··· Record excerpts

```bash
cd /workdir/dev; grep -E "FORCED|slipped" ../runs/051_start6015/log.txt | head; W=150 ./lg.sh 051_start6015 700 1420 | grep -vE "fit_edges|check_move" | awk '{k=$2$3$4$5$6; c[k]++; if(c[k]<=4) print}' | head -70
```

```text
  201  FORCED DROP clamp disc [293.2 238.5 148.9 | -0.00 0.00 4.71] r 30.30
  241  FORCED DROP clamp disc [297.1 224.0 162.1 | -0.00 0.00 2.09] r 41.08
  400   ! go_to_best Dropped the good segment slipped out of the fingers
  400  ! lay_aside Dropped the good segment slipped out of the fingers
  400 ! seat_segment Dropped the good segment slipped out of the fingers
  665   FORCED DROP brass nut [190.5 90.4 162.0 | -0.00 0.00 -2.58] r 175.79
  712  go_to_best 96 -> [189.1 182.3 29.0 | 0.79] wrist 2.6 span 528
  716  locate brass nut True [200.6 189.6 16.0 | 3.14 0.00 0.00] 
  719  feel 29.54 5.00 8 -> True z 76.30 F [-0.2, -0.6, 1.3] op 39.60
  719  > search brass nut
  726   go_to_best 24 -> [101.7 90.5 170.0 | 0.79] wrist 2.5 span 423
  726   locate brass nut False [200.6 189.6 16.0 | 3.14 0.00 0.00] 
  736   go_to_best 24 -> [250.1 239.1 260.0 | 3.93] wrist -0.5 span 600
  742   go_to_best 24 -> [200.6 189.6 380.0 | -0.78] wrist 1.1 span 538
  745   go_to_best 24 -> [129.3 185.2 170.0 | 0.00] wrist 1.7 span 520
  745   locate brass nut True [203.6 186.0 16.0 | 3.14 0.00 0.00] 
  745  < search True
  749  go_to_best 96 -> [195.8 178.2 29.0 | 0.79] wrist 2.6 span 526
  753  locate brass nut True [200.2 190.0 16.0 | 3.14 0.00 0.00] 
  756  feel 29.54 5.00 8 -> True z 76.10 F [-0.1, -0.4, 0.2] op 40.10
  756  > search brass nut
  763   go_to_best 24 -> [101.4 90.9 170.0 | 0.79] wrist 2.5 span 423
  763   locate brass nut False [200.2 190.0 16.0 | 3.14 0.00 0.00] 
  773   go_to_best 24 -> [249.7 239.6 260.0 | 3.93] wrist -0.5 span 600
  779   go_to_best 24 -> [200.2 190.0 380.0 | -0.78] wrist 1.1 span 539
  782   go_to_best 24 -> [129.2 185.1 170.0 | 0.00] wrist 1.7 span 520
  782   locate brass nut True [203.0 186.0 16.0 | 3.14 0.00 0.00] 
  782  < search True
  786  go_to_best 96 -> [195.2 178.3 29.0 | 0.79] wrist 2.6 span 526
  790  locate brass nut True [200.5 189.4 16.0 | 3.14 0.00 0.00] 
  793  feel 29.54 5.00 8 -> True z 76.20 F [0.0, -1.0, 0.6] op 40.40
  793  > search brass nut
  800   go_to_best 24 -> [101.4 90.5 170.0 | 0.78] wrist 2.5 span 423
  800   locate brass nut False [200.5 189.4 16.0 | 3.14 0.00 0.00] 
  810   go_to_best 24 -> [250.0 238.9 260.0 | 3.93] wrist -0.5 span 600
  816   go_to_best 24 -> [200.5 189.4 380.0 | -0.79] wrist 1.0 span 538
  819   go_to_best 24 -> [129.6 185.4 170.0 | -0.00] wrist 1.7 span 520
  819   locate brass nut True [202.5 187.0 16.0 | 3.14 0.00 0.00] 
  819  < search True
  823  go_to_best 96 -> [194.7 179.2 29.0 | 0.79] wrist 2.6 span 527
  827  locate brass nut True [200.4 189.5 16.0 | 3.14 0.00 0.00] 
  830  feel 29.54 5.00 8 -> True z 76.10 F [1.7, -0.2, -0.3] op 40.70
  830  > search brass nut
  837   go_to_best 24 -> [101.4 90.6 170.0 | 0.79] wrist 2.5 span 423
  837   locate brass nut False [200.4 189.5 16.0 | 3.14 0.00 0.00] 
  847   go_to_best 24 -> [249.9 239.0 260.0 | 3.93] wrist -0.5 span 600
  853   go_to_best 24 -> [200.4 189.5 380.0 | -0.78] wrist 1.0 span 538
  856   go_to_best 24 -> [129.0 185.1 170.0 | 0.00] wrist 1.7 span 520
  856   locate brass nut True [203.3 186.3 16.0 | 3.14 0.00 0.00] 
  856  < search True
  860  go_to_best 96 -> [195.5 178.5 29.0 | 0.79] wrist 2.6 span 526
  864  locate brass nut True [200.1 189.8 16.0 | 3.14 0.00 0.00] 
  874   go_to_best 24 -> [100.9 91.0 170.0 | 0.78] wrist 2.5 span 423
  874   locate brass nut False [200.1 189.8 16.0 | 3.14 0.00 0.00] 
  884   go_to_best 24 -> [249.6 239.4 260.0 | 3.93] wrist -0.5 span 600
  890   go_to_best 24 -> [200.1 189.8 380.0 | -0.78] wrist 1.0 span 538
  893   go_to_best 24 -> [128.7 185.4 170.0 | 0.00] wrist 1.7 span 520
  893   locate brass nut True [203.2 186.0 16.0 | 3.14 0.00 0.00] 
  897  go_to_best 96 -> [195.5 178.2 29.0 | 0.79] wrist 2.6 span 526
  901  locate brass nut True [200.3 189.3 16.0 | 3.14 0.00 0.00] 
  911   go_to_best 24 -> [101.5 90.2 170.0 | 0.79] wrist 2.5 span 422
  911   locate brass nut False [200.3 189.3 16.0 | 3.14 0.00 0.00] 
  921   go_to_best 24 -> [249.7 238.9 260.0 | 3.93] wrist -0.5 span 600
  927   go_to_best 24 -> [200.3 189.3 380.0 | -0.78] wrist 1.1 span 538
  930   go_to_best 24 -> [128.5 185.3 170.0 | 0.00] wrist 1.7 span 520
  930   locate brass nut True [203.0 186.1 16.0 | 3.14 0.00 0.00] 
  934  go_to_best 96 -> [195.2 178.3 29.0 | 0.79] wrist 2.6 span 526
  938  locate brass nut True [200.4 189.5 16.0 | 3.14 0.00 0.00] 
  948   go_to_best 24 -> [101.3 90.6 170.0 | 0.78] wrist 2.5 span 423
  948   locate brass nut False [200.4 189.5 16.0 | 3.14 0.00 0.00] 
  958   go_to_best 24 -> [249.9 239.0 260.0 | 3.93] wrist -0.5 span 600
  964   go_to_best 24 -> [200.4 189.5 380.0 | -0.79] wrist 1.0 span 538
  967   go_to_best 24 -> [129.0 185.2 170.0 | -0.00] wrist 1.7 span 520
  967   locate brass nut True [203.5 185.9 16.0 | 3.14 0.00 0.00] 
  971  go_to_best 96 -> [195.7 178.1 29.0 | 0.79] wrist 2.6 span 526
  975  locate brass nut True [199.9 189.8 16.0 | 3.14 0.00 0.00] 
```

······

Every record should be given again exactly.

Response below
```bash
cd /workdir/dev; grep -E "FORCED|slipped" ../runs/051_start6015/log.txt | head; W=150 ./lg.sh 051_start6015 700 1420 | grep -vE "fit_edges|check_move" | awk '{k=$2$3$4$5$6; c[k]++; if(c[k]<=4) print}' | head -70
```

```text
  201  FORCED DROP clamp disc [293.2 238.5 148.9 | -0.00 0.00 4.71] r 30.30
  241  FORCED DROP clamp disc [297.1 224.0 162.1 | -0.00 0.00 2.09] r 41.08
  400   ! go_to_best Dropped the good segment slipped out of the fingers
  400  ! lay_aside Dropped the good segment slipped out of the fingers
  400 ! seat_segment Dropped the good segment slipped out of the fingers
  665   FORCED DROP brass nut [190.5 90.4 162.0 | -0.00 0.00 -2.58] r 175.79
  712  go_to_best 96 -> [189.1 182.3 29.0 | 0.79] wrist 2.6 span 528
  716  locate brass nut True [200.6 189.6 16.0 | 3.14 0.00 0.00] 
  719  feel 29.54 5.00 8 -> True z 76.30 F [-0.2, -0.6, 1.3] op 39.60
  719  > search brass nut
  726   go_to_best 24 -> [101.7 90.5 170.0 | 0.79] wrist 2.5 span 423
  726   locate brass nut False [200.6 189.6 16.0 | 3.14 0.00 0.00] 
  736   go_to_best 24 -> [250.1 239.1 260.0 | 3.93] wrist -0.5 span 600
  742   go_to_best 24 -> [200.6 189.6 380.0 | -0.78] wrist 1.1 span 538
  745   go_to_best 24 -> [129.3 185.2 170.0 | 0.00] wrist 1.7 span 520
  745   locate brass nut True [203.6 186.0 16.0 | 3.14 0.00 0.00] 
  745  < search True
  749  go_to_best 96 -> [195.8 178.2 29.0 | 0.79] wrist 2.6 span 526
  753  locate brass nut True [200.2 190.0 16.0 | 3.14 0.00 0.00] 
  756  feel 29.54 5.00 8 -> True z 76.10 F [-0.1, -0.4, 0.2] op 40.10
  756  > search brass nut
  763   go_to_best 24 -> [101.4 90.9 170.0 | 0.79] wrist 2.5 span 423
  763   locate brass nut False [200.2 190.0 16.0 | 3.14 0.00 0.00] 
  773   go_to_best 24 -> [249.7 239.6 260.0 | 3.93] wrist -0.5 span 600
  779   go_to_best 24 -> [200.2 190.0 380.0 | -0.78] wrist 1.1 span 539
  782   go_to_best 24 -> [129.2 185.1 170.0 | 0.00] wrist 1.7 span 520
  782   locate brass nut True [203.0 186.0 16.0 | 3.14 0.00 0.00] 
  782  < search True
  786  go_to_best 96 -> [195.2 178.3 29.0 | 0.79] wrist 2.6 span 526
  790  locate brass nut True [200.5 189.4 16.0 | 3.14 0.00 0.00] 
  793  feel 29.54 5.00 8 -> True z 76.20 F [0.0, -1.0, 0.6] op 40.40
  793  > search brass nut
  800   go_to_best 24 -> [101.4 90.5 170.0 | 0.78] wrist 2.5 span 423
  800   locate brass nut False [200.5 189.4 16.0 | 3.14 0.00 0.00] 
  810   go_to_best 24 -> [250.0 238.9 260.0 | 3.93] wrist -0.5 span 600
  816   go_to_best 24 -> [200.5 189.4 380.0 | -0.79] wrist 1.0 span 538
  819   go_to_best 24 -> [129.6 185.4 170.0 | -0.00] wrist 1.7 span 520
  819   locate brass nut True [202.5 187.0 16.0 | 3.14 0.00 0.00] 
  819  < search True
  823  go_to_best 96 -> [194.7 179.2 29.0 | 0.79] wrist 2.6 span 527
  827  locate brass nut True [200.4 189.5 16.0 | 3.14 0.00 0.00] 
  830  feel 29.54 5.00 8 -> True z 76.10 F [1.7, -0.2, -0.3] op 40.70
  830  > search brass nut
  837   go_to_best 24 -> [101.4 90.6 170.0 | 0.79] wrist 2.5 span 423
  837   locate brass nut False [200.4 189.5 16.0 | 3.14 0.00 0.00] 
  847   go_to_best 24 -> [249.9 239.0 260.0 | 3.93] wrist -0.5 span 600
  853   go_to_best 24 -> [200.4 189.5 380.0 | -0.78] wrist 1.0 span 538
  856   go_to_best 24 -> [129.0 185.1 170.0 | 0.00] wrist 1.7 span 520
  856   locate brass nut True [203.3 186.3 16.0 | 3.14 0.00 0.00] 
  856  < search True
  860  go_to_best 96 -> [195.5 178.5 29.0 | 0.79] wrist 2.6 span 526
  864  locate brass nut True [200.1 189.8 16.0 | 3.14 0.00 0.00] 
  874   go_to_best 24 -> [100.9 91.0 170.0 | 0.78] wrist 2.5 span 423
  874   locate brass nut False [200.1 189.8 16.0 | 3.14 0.00 0.00] 
  884   go_to_best 24 -> [249.6 239.4 260.0 | 3.93] wrist -0.5 span 600
  890   go_to_best 24 -> [200.1 189.8 380.0 | -0.78] wrist 1.0 span 538
  893   go_to_best 24 -> [128.7 185.4 170.0 | 0.00] wrist 1.7 span 520
  893   locate brass nut True [203.2 186.0 16.0 | 3.14 0.00 0.00] 
  897  go_to_best 96 -> [195.5 178.2 29.0 | 0.79] wrist 2.6 span 526
  901  locate brass nut True [200.3 189.3 16.0 | 3.14 0.00 0.00] 
  911   go_to_best 24 -> [101.5 90.2 170.0 | 0.79] wrist 2.5 span 422
  911   locate brass nut False [200.3 189.3 16.0 | 3.14 0.00 0.00] 
  921   go_to_best 24 -> [249.7 238.9 260.0 | 3.93] wrist -0.5 span 600
  927   go_to_best 24 -> [200.3 189.3 380.0 | -0.78] wrist 1.1 span 538
  930   go_to_best 24 -> [128.5 185.3 170.0 | 0.00] wrist 1.7 span 520
  930   locate brass nut True [203.0 186.1 16.0 | 3.14 0.00 0.00] 
  934  go_to_best 96 -> [195.2 178.3 29.0 | 0.79] wrist 2.6 span 526
  938  locate brass nut True [200.4 189.5 16.0 | 3.14 0.00 0.00] 
  948   go_to_best 24 -> [101.3 90.6 170.0 | 0.78] wrist 2.5 span 423
  948   locate brass nut False [200.4 189.5 16.0 | 3.14 0.00 0.00] 
  958   go_to_best 24 -> [249.9 239.0 260.0 | 3.93] wrist -0.5 span 600
  964   go_to_best 24 -> [200.4 189.5 380.0 | -0.79] wrist 1.0 span 538
  967   go_to_best 24 -> [129.0 185.2 170.0 | -0.00] wrist 1.7 span 520
  967   locate brass nut True [203.5 185.9 16.0 | 3.14 0.00 0.00] 
  971  go_to_best 96 -> [195.7 178.1 29.0 | 0.79] wrist 2.6 span 526
  975  locate brass nut True [199.9 189.8 16.0 | 3.14 0.00 0.00] 
```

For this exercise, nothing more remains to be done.